Friday, May 24, 2013

Three Climate Change Numbers To Think About

As long as I’m posting on climate change, let me note three numbers that recently surfaced in that regard:
  1. 1.       400 (ppm)
  2. 2.       98.4 (%)
  3. 3.       Minus 4.2 (%)

Each of these numbers moves the “center of probability” of how climate change is proceeding significantly – but each is really a confirmation of what we should have known already.

Number 1:  400 ppm

This one is perhaps the most widely known – it’s the time a couple of weeks ago when the Mauna Loa record of carbon in the atmosphere reached 400 ppm for the first time since ML started recording in 1950, and almost certainly for the first time in the last 3 million years – when carbon content in the atmosphere was headed in the opposite direction, i.e., down.

What is notable about this event is that had we been doing even a slightly improved job of dealing with carbon emissions, that event would have occurred in 2014 or even in 2015.  Because we did things like shift economic activity to places like China with lagging mitigation strategies, slight decreases in US and somewhat more substantial decreases in European emissions translated into much larger jumps in the last two years in overall emissions.  And so, what this number really tells us is that with the possible exception of Europe, “business as usual” translates into overall acceleration of carbon emissions and thus of climate change. 

Number 2:  98.4%

For years, the one survey on the subject said that 97% of published climate scientists find that human-caused climate change is real – which any good climate scientist should be able to conclude for themselves, without the need for “safety in numbers.”  That, in turn, raised the question:  what about the remaining 3%? 

Well, a follow-up survey is providing the answer to that.  Some of that 3% has been persuaded (which raises the question of why they needed persuading in the first place).  While the most widely quoted figure from the follow-on study says 97.1% now conclude human-caused climate change is what it’s all about, that represents an average over the years; in fact, 98.4% of published climate scientists now see climate change as real, significant, and effectively human-caused.  The 3% are going away.

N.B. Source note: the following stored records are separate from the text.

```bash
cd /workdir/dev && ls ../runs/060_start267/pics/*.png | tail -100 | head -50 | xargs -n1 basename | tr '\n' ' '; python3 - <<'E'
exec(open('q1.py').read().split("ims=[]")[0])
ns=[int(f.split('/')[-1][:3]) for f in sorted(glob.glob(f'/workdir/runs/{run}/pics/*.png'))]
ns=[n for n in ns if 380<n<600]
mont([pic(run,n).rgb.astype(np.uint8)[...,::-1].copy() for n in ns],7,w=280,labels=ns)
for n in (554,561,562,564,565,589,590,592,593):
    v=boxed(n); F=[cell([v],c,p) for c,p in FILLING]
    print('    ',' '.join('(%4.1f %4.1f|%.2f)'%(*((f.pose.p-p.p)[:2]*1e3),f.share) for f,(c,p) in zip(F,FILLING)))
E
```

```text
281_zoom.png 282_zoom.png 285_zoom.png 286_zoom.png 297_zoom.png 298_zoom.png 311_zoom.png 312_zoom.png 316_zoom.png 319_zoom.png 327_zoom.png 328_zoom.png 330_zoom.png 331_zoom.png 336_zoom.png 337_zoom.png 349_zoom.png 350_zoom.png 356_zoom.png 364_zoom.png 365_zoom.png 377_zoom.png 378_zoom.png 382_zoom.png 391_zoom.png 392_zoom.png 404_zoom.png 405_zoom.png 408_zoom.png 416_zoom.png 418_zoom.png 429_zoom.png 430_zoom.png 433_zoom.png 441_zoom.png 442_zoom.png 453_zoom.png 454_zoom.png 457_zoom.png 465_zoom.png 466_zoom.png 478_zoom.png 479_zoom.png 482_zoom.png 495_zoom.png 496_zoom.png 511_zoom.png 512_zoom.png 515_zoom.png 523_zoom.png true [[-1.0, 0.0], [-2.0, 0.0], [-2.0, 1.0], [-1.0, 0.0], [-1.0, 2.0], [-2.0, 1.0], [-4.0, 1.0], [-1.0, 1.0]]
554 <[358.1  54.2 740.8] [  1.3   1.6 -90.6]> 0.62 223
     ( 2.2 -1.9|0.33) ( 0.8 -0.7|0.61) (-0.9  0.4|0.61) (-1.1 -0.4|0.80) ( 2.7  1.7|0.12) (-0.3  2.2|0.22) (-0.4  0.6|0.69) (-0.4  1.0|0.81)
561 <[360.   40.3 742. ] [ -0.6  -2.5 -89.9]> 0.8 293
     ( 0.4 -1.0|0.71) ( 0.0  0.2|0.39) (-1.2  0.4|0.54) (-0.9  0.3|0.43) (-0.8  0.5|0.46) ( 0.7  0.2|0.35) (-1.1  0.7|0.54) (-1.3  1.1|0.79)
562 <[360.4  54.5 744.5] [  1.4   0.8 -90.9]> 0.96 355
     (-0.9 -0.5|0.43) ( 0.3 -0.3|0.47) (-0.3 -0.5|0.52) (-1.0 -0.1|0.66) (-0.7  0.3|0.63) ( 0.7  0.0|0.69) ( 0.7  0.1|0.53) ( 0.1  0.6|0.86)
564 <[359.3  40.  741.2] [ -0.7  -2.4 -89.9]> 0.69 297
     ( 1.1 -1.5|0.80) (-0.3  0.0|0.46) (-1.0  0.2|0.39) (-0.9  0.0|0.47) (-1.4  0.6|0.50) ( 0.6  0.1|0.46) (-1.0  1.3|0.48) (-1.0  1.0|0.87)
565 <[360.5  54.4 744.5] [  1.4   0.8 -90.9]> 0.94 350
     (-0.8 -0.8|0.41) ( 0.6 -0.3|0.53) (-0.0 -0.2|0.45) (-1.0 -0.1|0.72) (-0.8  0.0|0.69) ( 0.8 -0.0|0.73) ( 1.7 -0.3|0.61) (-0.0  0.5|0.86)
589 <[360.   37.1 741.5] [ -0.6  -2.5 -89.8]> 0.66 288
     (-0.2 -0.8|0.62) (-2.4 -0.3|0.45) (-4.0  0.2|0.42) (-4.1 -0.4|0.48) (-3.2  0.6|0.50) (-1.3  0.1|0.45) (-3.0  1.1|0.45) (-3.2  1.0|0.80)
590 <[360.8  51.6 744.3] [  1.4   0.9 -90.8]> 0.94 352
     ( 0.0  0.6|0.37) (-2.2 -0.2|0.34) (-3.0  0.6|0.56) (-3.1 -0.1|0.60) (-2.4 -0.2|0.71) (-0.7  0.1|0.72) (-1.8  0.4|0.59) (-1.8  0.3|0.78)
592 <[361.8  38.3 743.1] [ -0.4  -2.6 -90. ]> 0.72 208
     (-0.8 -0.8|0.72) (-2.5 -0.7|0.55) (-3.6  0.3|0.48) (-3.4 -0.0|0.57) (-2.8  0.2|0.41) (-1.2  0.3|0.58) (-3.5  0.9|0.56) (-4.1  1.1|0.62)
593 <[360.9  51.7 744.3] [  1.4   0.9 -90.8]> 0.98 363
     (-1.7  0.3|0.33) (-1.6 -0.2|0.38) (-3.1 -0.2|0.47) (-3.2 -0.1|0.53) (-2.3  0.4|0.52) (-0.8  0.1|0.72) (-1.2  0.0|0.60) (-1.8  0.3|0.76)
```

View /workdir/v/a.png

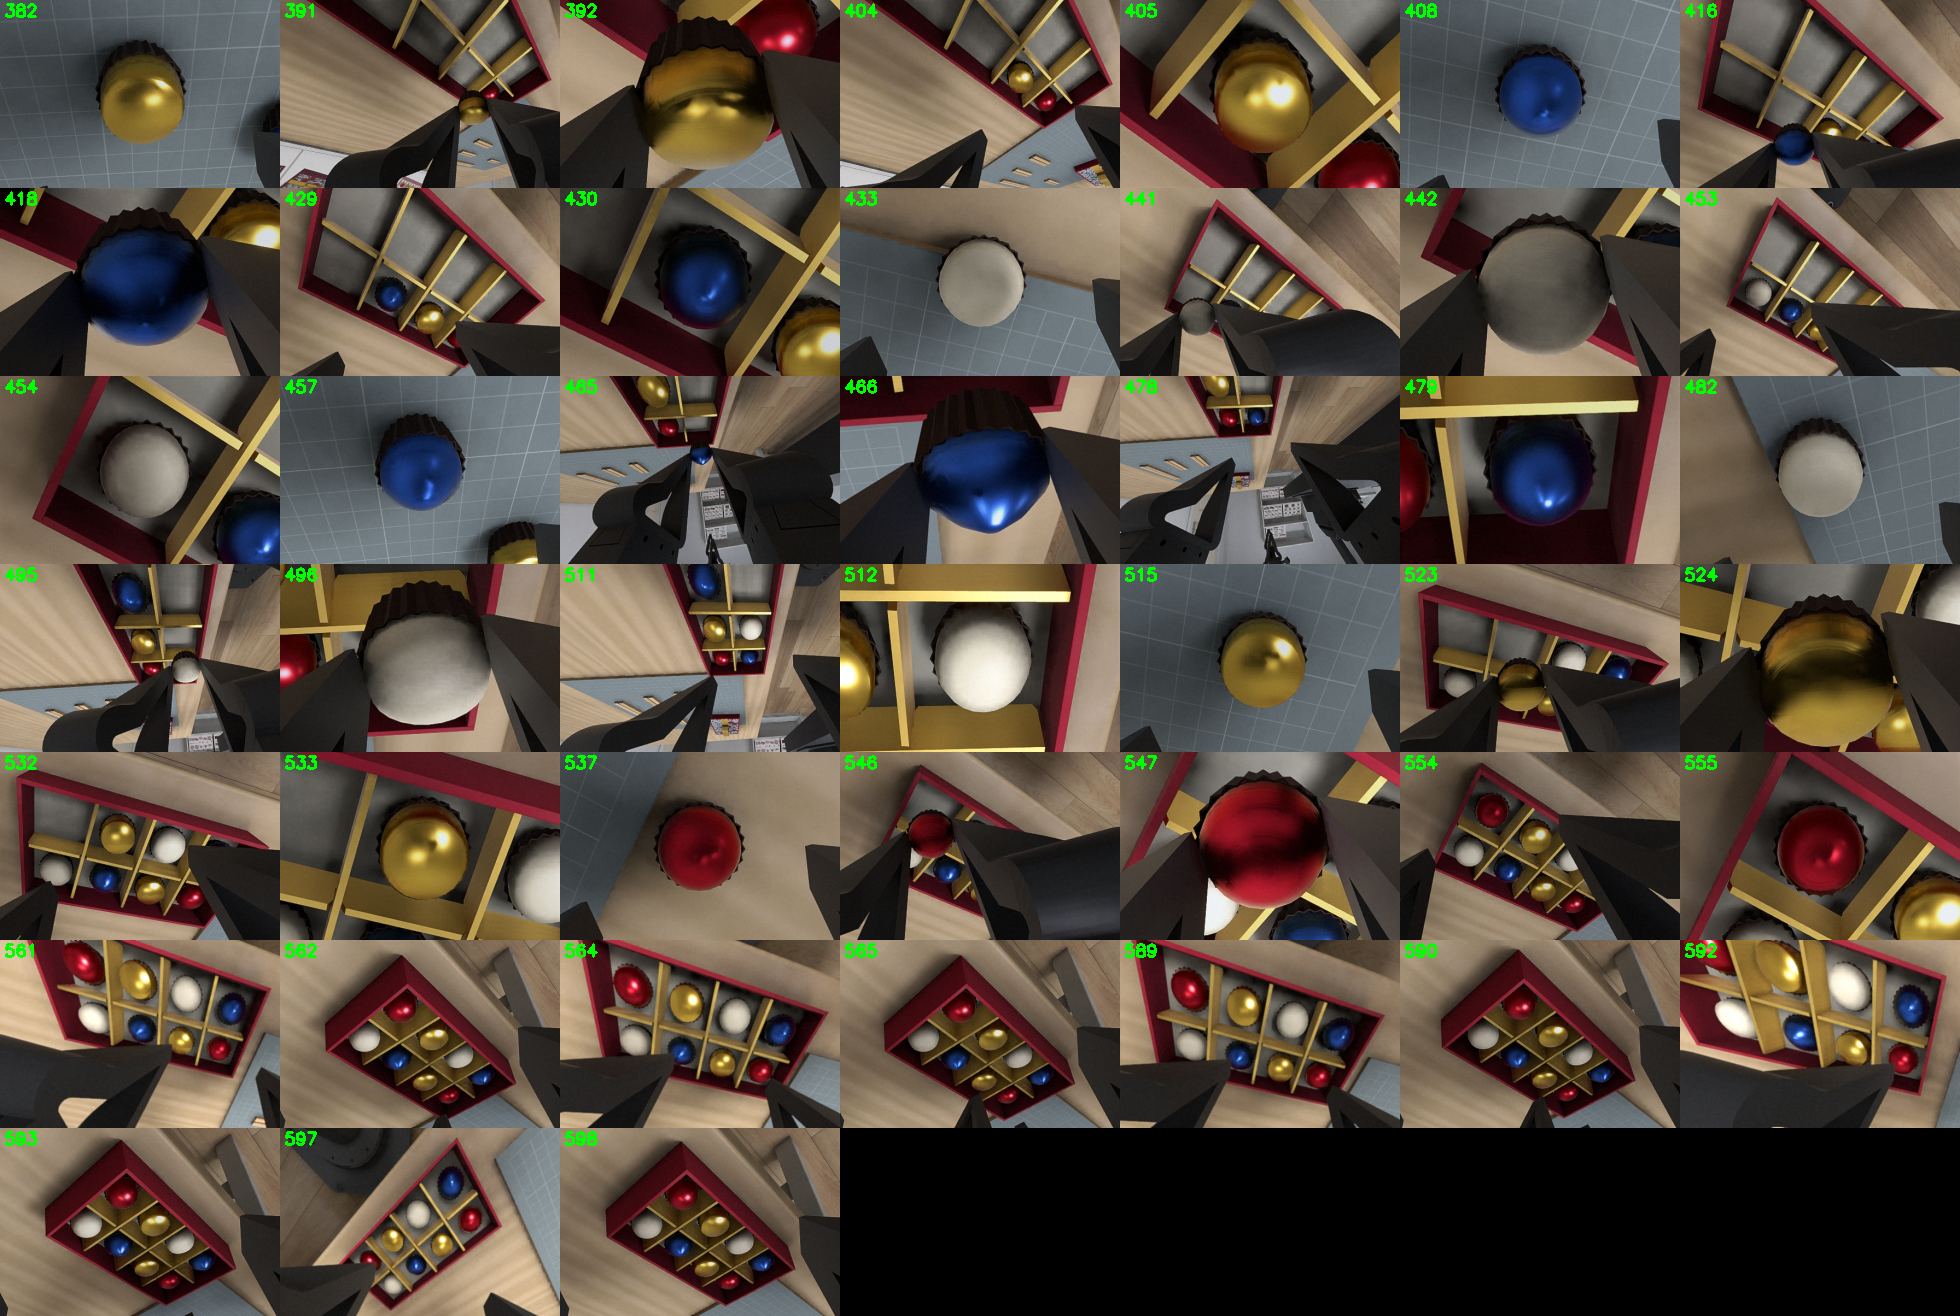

I suppose this is good news, since some people seem to need convincing that reputable scientists do indeed see matters this way.  But to me, rather, it is simply some of that 3% finally acting like scientists; in which case the next step is for them to join the chorus saying this is serious. And as any shred of support for climate denial continues to shrink, politicians may find themselves more uncomfortable in their belief that issues are balls to play with.

Number 3:  -4.2 %

The sad fact about US emissions measurements is that (probably due to funding) incomplete measurements for a year that increasingly seem to understate them come out immediately, while the best estimates come out 1 ½ years later (in the case of 2011, in mid-2013).  And now we know that 2011, instead of representing a 7% drop from the 2007 booming-economy high, is actually a 4.2% drop.  Much of that, in turn, comes from a real drop in the economy – our actual use of carbon per unit of energy (i.e., a turn away from oil and gas) is only 3.2% down.

Again, this should have been understood – certainly, Joe Romm among others suggested this was going on.  But we may anticipate that 2013, with its housing rebound, is going to wind up as close to an increase in carbon emissions in the US.  And that means that there is no comfort in these US numbers, and no significant trend downwards as the economy recovers slightly.  We are still squarely in the middle of “business as usual”.  The urgency of doing something meaningful continues to increase.  The number of numbers that people can use to justify doing nothing continues to decrease.


Who knows what it will take to spur effective action?  Just know that excuses continue to get shabbier – even as the consequences of inaction that are already locked in get more dire.